Sessions Arts Club

Sessions Arts Club feels less like a conventional London restaurant and more like a beautiful temporary world you happen to enter for dinner. In Clerkenwell, inside the old judges’ dining room at Sessions House, it gives you faded grandeur, art-space energy, fireplaces, terraces, and a dining room that looks as though someone decided ruin and elegance should coexist on purpose. If you want funky London dining in its most atmospheric, artistic, and quietly seductive form, this is one of the strongest tables in the city.
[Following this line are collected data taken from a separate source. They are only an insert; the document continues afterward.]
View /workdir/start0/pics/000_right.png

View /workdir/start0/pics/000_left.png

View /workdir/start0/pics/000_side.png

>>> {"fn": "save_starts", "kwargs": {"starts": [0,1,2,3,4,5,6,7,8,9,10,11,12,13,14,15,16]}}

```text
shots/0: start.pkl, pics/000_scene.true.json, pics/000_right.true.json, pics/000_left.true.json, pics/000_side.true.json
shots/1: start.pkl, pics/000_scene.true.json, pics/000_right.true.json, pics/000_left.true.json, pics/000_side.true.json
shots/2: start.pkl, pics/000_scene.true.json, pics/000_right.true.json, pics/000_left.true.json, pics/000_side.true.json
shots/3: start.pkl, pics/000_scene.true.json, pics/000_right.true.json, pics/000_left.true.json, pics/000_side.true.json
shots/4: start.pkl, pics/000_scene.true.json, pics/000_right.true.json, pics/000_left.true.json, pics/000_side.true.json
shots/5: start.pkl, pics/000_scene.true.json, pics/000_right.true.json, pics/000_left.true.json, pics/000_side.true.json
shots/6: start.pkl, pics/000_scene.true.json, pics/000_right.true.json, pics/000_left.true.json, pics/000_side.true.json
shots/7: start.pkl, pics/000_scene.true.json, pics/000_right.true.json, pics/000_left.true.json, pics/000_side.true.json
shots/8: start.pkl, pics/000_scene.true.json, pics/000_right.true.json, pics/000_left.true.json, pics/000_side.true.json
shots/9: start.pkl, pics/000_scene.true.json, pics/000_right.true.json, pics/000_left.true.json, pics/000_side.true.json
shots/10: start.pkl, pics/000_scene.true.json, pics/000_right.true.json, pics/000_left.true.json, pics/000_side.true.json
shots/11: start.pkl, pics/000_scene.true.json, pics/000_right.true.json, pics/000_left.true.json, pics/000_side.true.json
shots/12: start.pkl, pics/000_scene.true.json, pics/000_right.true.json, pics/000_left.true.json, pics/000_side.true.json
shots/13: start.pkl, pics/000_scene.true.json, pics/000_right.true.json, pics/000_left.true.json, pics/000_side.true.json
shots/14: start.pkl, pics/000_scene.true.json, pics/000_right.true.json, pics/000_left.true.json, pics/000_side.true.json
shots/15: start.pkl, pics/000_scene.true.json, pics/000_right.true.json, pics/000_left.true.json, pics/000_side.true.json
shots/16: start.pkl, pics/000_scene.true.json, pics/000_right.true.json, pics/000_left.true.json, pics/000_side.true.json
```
  • Address27 Clerkenwell Green, London EC1R 0NA
  • NeighborhoodClerkenwell
  • CuisineSeasonal contemporary cooking in an art-led dining room
  • VibeArtistic, atmospheric, romantic, slightly decayed, deeply stylish
  • Best ForDate nights, creative crowd dinners, long lunches, beautifully moody evenings
  • ReservationsStrongly recommended

A Restaurant That Feels Like a World of Its Own

What makes Sessions Arts Club so compelling is that it never feels like a standard restaurant first. The official house language calls it an urban sanctuary and describes it as a restaurant, bar, art, and performance space that shifts with the seasons through a curated collective program. That already tells you you are not dealing with a room built only around food service. The meal is part of a larger atmosphere, and the larger atmosphere is part of the point.

That matters because many restaurants want to feel cultural without actually creating a real sense of world. Sessions seems to have achieved that rare thing: a room whose setting, programming, and dining experience all reinforce one another. In a category like Funky London Restaurants, this makes it essential. It is not flashy in the way Bacchanalia is flashy, nor knowingly glamorous in the Bob Bob Ricard way. It is funkier in a more artistic register — less spectacle, more mood.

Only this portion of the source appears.